The Autumn Statement Summary 2022

This page will receive live updates on Thursday as the Autumn Statement is delivered to the House of Commons. 

deVere Group’s Technical Department will be covering and analysing the most important announcements from the UK government’s Autumn Statement, including potential changes to inheritance tax, capital gains tax, national insurance, the triple lock system

The Autumn statement will be delivered to the House of Commons on Thursday by Chancellor Jeremy Hunt. The widespread expectation is that Hunt will reverse the majority of changes implemented by his predecessor, Kwasi Kwarteng.

The 2022 Autumn statement comes just weeks after the government delivered its last major financial blueprint.  

On September 23rd, Kwasi Kwarteng delivered a Ministerial Statement to the House of Commons entitled “The Growth Plan”; this was widely referred to as the “mini-budget”. The budget was the first and last of Prime Minister Lizz Truss’ short premiership.

Kwarteng’s mini-budget, which contained several tax cuts aimed at stimulating the economy, was seen across the political world as gross economic mismanagement. Truss’ government attempted to revive ‘trickle-down economics’ a style of governing not seen since the days of Thatcher and Reagan.

Live updates

Jeremy Hunt has outlined three core priorities for the governments budget.

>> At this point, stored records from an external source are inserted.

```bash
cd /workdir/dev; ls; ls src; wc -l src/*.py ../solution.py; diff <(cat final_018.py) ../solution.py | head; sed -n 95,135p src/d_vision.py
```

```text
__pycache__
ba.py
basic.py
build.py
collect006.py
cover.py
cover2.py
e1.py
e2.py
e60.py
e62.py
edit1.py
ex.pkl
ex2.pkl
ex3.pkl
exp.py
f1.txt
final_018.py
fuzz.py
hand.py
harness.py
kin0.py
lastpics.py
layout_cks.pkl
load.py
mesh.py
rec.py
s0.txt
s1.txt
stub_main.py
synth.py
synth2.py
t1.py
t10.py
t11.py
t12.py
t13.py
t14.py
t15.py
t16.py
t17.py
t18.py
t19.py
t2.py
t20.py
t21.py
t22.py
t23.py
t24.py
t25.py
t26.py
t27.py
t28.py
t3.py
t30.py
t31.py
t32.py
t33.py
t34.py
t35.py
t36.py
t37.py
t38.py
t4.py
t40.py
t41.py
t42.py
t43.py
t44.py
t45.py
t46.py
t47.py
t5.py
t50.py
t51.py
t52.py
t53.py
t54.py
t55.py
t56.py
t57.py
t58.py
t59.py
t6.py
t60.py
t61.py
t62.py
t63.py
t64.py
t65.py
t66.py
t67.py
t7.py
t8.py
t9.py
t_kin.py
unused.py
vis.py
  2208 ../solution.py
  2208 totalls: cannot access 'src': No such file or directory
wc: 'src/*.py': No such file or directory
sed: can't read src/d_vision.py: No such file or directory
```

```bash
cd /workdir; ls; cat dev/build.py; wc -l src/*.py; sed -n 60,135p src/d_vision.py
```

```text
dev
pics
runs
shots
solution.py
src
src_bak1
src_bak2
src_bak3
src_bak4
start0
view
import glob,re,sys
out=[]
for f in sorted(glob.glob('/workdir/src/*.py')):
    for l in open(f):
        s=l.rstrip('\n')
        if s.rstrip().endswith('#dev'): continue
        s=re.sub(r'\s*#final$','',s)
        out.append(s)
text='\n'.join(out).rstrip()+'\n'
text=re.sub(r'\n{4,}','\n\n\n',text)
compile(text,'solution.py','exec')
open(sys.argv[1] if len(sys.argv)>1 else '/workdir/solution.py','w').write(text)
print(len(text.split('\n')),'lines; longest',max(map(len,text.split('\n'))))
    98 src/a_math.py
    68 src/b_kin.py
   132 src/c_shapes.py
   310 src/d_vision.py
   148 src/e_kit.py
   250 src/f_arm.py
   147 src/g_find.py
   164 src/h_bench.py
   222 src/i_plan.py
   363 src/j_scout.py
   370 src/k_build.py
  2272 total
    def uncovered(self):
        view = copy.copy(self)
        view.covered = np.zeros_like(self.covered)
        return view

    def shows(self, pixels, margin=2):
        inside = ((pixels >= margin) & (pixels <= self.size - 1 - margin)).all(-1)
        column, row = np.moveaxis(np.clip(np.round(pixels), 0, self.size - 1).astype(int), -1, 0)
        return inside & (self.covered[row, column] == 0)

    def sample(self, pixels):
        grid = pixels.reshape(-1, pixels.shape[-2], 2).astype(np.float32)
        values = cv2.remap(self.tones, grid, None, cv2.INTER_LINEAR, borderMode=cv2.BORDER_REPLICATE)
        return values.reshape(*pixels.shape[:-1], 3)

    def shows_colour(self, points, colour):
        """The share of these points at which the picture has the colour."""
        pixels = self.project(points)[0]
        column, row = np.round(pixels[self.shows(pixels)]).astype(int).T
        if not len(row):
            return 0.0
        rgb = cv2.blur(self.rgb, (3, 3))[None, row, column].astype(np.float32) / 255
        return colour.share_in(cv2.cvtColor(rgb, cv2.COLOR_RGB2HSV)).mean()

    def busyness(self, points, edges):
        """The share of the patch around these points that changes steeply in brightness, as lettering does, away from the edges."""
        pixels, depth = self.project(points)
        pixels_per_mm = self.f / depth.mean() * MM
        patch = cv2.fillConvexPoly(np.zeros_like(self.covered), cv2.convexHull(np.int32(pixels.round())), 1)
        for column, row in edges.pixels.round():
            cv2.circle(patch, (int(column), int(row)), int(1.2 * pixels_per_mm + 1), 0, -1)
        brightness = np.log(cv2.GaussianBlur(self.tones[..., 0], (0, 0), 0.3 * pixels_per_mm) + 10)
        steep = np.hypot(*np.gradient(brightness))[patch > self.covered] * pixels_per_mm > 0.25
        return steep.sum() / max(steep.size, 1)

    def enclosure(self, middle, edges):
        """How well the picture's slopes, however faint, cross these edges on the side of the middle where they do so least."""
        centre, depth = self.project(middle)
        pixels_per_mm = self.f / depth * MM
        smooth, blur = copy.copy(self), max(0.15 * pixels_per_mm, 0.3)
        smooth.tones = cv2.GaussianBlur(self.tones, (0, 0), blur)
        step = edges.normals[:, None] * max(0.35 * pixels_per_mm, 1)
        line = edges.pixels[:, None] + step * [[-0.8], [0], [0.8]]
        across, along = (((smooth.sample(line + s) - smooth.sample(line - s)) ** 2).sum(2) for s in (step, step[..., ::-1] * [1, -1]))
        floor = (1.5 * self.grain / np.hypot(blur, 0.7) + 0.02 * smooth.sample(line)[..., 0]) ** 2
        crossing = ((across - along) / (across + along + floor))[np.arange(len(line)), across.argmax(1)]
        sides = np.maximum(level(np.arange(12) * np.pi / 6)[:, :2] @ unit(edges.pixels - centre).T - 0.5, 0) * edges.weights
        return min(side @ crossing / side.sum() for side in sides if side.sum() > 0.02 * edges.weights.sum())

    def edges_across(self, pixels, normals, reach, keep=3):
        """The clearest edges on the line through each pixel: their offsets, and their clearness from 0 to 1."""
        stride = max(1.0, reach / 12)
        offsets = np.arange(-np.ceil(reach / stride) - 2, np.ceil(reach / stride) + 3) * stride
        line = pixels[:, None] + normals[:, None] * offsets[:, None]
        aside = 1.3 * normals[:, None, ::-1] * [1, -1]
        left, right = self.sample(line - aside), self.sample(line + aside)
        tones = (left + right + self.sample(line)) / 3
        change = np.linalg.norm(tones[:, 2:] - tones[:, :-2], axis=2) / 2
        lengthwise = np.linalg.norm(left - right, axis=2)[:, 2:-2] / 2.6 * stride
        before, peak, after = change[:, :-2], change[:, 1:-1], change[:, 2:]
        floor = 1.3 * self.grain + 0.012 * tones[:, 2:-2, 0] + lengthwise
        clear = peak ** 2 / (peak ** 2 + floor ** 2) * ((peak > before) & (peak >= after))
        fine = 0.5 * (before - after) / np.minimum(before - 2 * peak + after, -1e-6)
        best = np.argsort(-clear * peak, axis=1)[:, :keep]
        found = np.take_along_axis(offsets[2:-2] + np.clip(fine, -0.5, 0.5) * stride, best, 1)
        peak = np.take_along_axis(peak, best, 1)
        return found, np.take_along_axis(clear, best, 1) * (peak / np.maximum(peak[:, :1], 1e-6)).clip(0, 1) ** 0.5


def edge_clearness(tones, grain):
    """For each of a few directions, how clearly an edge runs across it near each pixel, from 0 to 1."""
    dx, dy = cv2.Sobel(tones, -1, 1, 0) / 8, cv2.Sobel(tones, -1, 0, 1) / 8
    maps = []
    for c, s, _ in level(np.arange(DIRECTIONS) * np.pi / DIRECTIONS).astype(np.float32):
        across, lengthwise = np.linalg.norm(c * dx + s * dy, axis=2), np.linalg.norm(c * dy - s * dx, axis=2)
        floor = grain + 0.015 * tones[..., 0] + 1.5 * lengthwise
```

Stability, growth and public services.

The chancellor confirmed the UK is now in recession.

The chancellor blamed global factors, especially the war in Ukraine which has prompted soaring energy and food costs.

Increase in tax for top earners

The chancellor has increased the amount of tax paid by the country’s highest earners. The top rate of tax will be brought down from £150,000 to £125,140. Those earning £150,000 or more will pay just over £1,200 more a year,” he says.

Capital Gains Tax allowances will be hit, currently UK tax payers receive a £12,300 annual allowance, by April 2023 this will be cut to £6,000 for the next fiscal year, and then once again cut to £3,000 from April 2024.

Dividend allowance is currently £2,000 per annum, this will be cut in April 2023 to £1,000 and once again in April 2024 to £500.

The Inheritance Tax rate will remain frozen until 2028

The Inheritance Tax rate was frozen until 2026, this will remain frozen until 2028.

Energy firms will pay a windfall tax until March 2028

The Chancellor confirmed that the energy industry will be pay an expanded windfall tax of 35% up from 25%.

There will also be a 40% tax on profits of older renewable and nuclear electricity generation companies.  

This will generate £14bn next year alone.

Motoring tax to be made “fairer” by Jeremy Hunt

With the rise of EVs the Chancellor has announced they will no longer be exempt from Vehicle Excise Duty from April 2025.

Spending squeeze on public services – excluding the NHS

Spending squeezes on public services have been confirmed.

Hunt keen to invest in eduction

Chancellor Jeremy Hunt stated that “being pro education is being pro-growth,” he went on to say it is a “moral mission” and not just a financial one.

Hunt “I will increase the NHS budget by £3.3bn over the next two years”

The chancellor committed to providing the NHS with a greater amount of funding for the national health service.

The UK is going green

Hunt aims for a £28bn energy saving with the UK increasing energy efficiency, new funding has been announced of £6bn.

The UK will be building a new nuclear power plant in Suffolk to help tackle the energy crisis, which will cost £700 million.

Pension news

The government has maintained the Triple Lock system.

What is covered in the Autumn Statement?

As ever, the Treasury has remained tight-lipped about what will be in the Autumn Statement; however, there have been a number of hints dropped by Chancellor Jeremey Hunt.

Mr Hunt has publicly stated he intends to reduce the so-called fiscal black hole, which is the difference between what the government raises and spends. This indicates the new chancellor will be looking to increase certain taxes and cut spending with the aim of reducing the government’s deficit. 

What are we expecting to see in the Autumn statement?

There is an expectation that certain income tax thresholds will be frozen, which at first glance may appear to save the taxpayer money; however, with inflation and wage increases, this will result in higher tax bills for many.